Voting with their feet: Why the party political broadcast is likely to be a turn-off for younger voters

Jane Ostler

Managing Director, Media & Digital, Kantar Millward Brown

GE 16.05.2017 / 09:00

Voting box

A Kantar Millward Brown view on the 2017 General Election

Political parties and politicians have a lot in common with marketers, who face significant challenges engaging with younger audiences. With only 1 in 7 under 24 year-olds saying they will definitely vote in GE2017, it’s important to understand that younger adults exhibit markedly different preferences about how they’re communicated with.

Kantar Millward Brown’s AdReaction: Engaging Gen X, Y and Z is the first-ever comprehensive global study of Gen Z, and highlights the extreme nature of the challenge as the first cohort of Gen Z (16-19 year olds) starts to become more critical to more categories, and to politicians. Here are our key take-outs for how to engage with younger UK audiences:

  • Be mobile: Gen Z have grown up with a smartphone in their hands so it’s imperative for political parties to be present on mobile platforms.
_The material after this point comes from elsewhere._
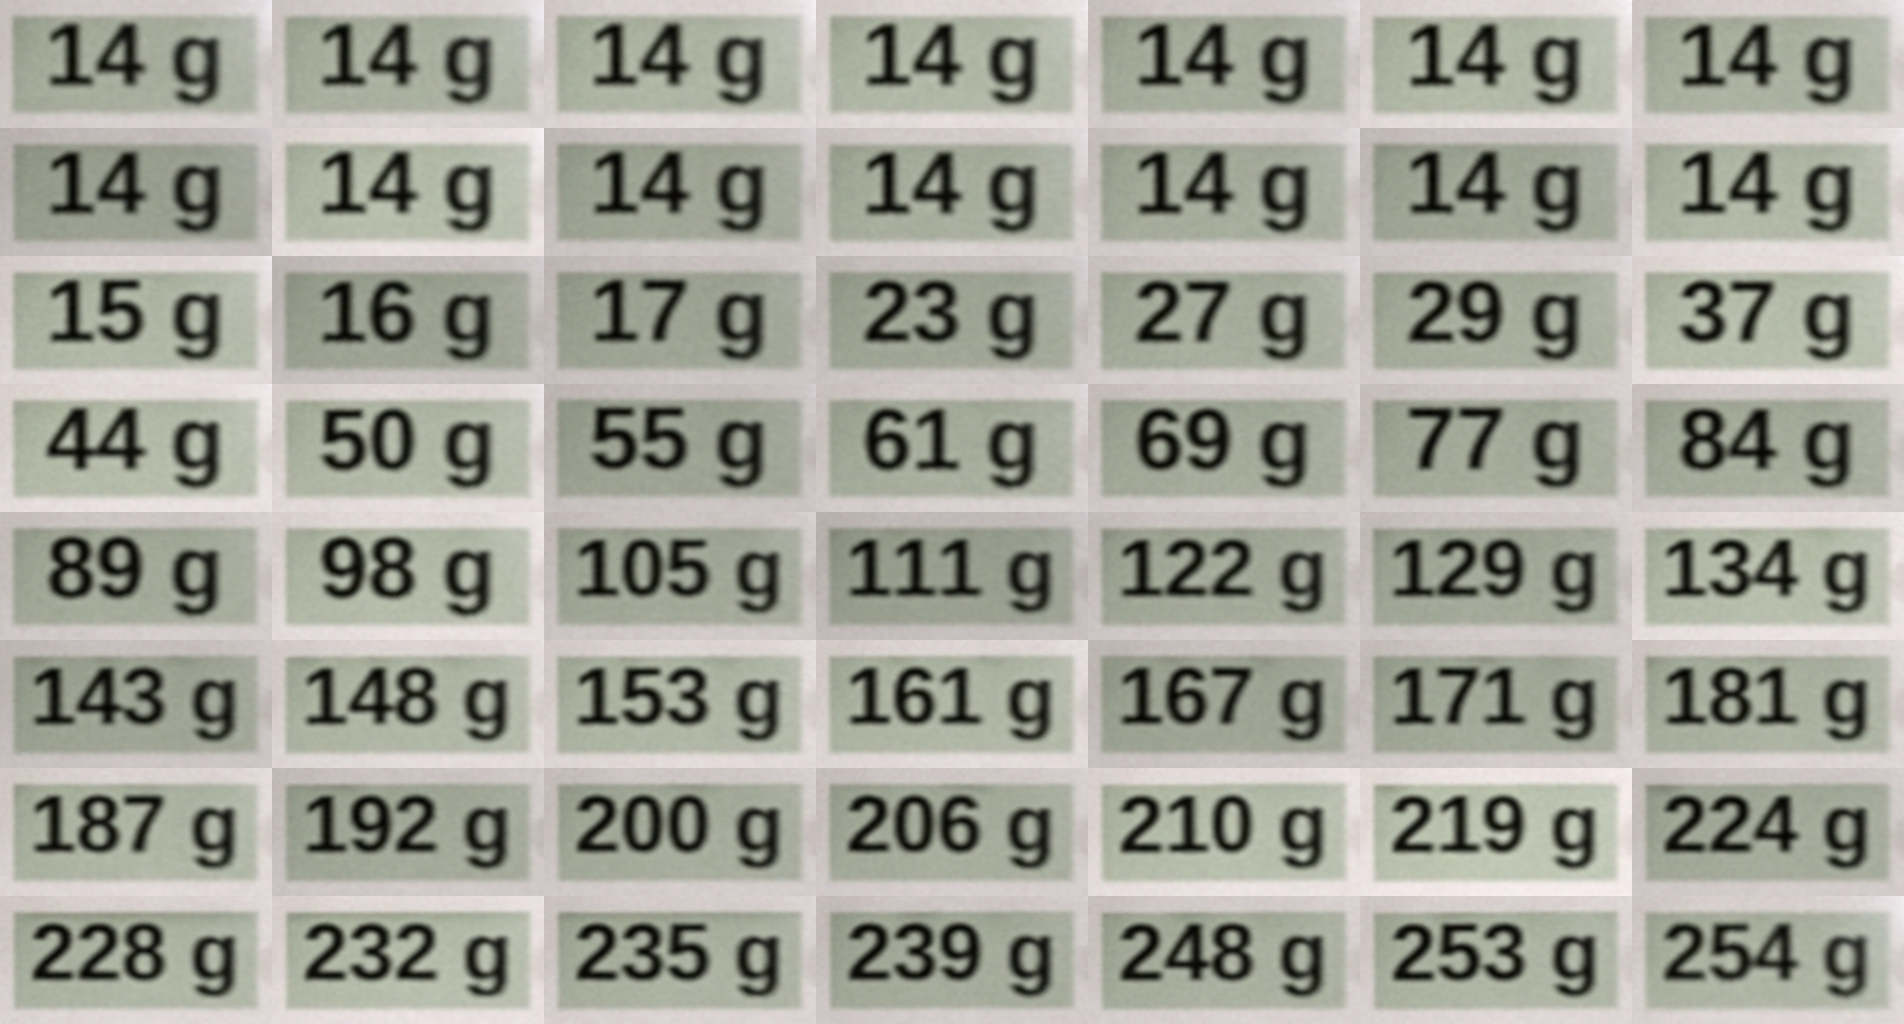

The Conservative Party spent £1.2m on Facebook for the last General Election; but it’s not just about being in the right places, it’s also about creating the right content and using formats that will appeal to younger voters.
  • Don’t ignore traditional media: Despite their digitally-dominated media consumption, Gen Z still likes traditional media. Gen Z responds positively to traditional ad formats, particularly outdoor and cinema.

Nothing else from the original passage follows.